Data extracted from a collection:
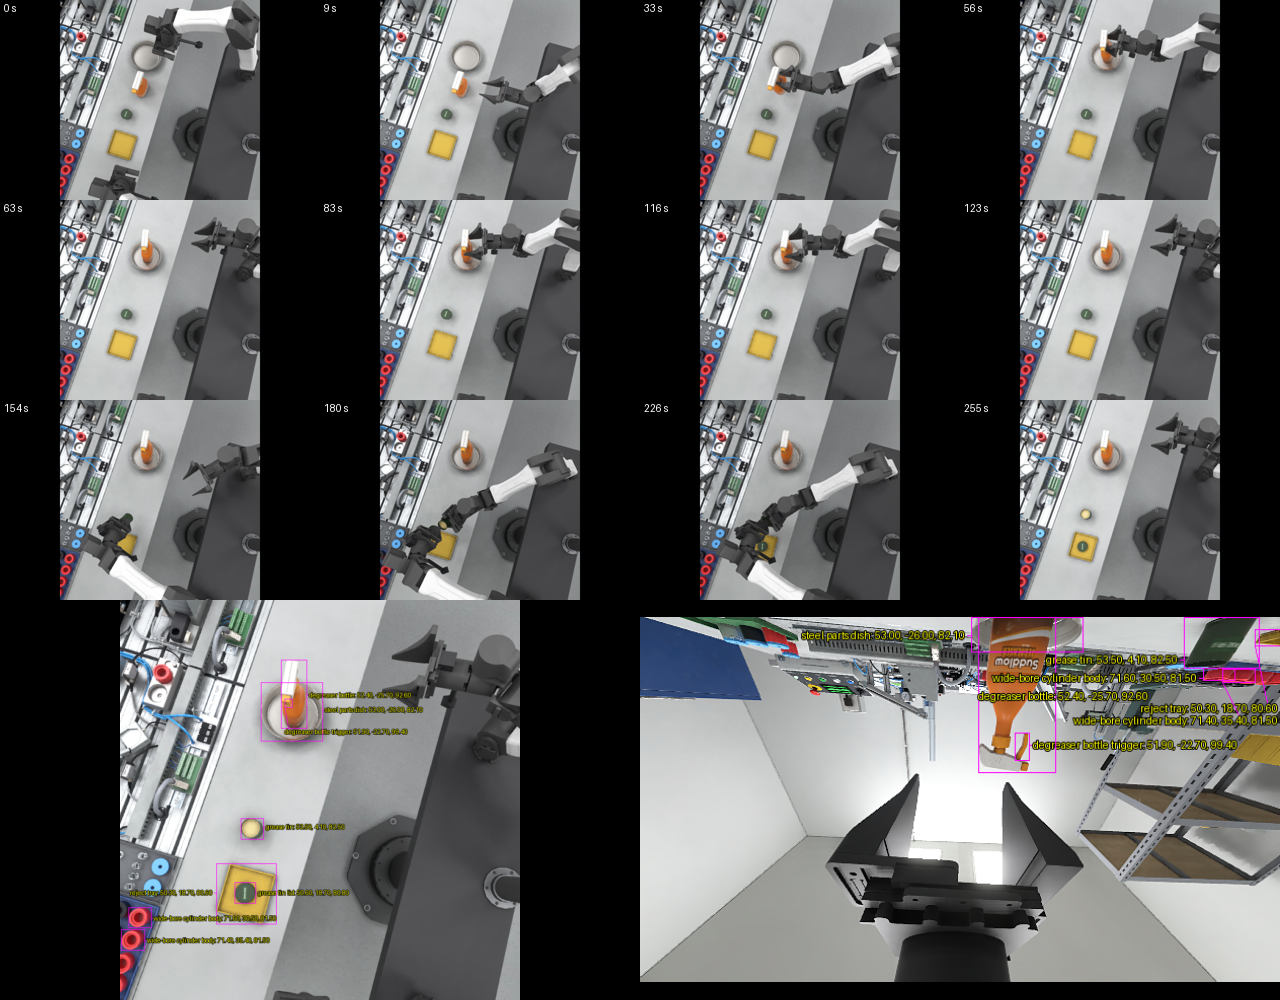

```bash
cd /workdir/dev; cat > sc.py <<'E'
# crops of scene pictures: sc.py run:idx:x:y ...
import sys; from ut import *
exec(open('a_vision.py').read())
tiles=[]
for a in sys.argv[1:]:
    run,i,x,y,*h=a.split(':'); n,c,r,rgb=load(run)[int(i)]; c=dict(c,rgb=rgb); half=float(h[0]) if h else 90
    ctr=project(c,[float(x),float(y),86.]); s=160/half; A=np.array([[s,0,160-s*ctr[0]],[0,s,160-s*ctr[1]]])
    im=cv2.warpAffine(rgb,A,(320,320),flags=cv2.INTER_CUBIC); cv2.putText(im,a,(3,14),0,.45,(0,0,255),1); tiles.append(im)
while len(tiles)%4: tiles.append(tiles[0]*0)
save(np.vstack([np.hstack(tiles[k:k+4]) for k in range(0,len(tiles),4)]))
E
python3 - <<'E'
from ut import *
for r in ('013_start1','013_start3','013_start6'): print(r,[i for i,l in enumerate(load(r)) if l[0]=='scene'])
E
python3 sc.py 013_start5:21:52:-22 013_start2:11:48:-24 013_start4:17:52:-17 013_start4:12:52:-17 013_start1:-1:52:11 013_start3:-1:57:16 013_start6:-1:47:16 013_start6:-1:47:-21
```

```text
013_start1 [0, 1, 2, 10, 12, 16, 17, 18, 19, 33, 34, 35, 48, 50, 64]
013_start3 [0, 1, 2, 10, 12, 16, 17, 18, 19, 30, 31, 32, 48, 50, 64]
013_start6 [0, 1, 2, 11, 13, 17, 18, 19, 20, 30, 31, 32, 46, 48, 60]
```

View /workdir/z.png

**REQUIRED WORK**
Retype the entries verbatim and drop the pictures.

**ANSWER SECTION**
```bash
cd /workdir/dev; cat > sc.py <<'E'
# crops of scene pictures: sc.py run:idx:x:y ...
import sys; from ut import *
exec(open('a_vision.py').read())
tiles=[]
for a in sys.argv[1:]:
    run,i,x,y,*h=a.split(':'); n,c,r,rgb=load(run)[int(i)]; c=dict(c,rgb=rgb); half=float(h[0]) if h else 90
    ctr=project(c,[float(x),float(y),86.]); s=160/half; A=np.array([[s,0,160-s*ctr[0]],[0,s,160-s*ctr[1]]])
    im=cv2.warpAffine(rgb,A,(320,320),flags=cv2.INTER_CUBIC); cv2.putText(im,a,(3,14),0,.45,(0,0,255),1); tiles.append(im)
while len(tiles)%4: tiles.append(tiles[0]*0)
save(np.vstack([np.hstack(tiles[k:k+4]) for k in range(0,len(tiles),4)]))
E
python3 - <<'E'
from ut import *
for r in ('013_start1','013_start3','013_start6'): print(r,[i for i,l in enumerate(load(r)) if l[0]=='scene'])
E
python3 sc.py 013_start5:21:52:-22 013_start2:11:48:-24 013_start4:17:52:-17 013_start4:12:52:-17 013_start1:-1:52:11 013_start3:-1:57:16 013_start6:-1:47:16 013_start6:-1:47:-21
```

```text
013_start1 [0, 1, 2, 10, 12, 16, 17, 18, 19, 33, 34, 35, 48, 50, 64]
013_start3 [0, 1, 2, 10, 12, 16, 17, 18, 19, 30, 31, 32, 48, 50, 64]
013_start6 [0, 1, 2, 11, 13, 17, 18, 19, 20, 30, 31, 32, 46, 48, 60]
```

View /workdir/z.png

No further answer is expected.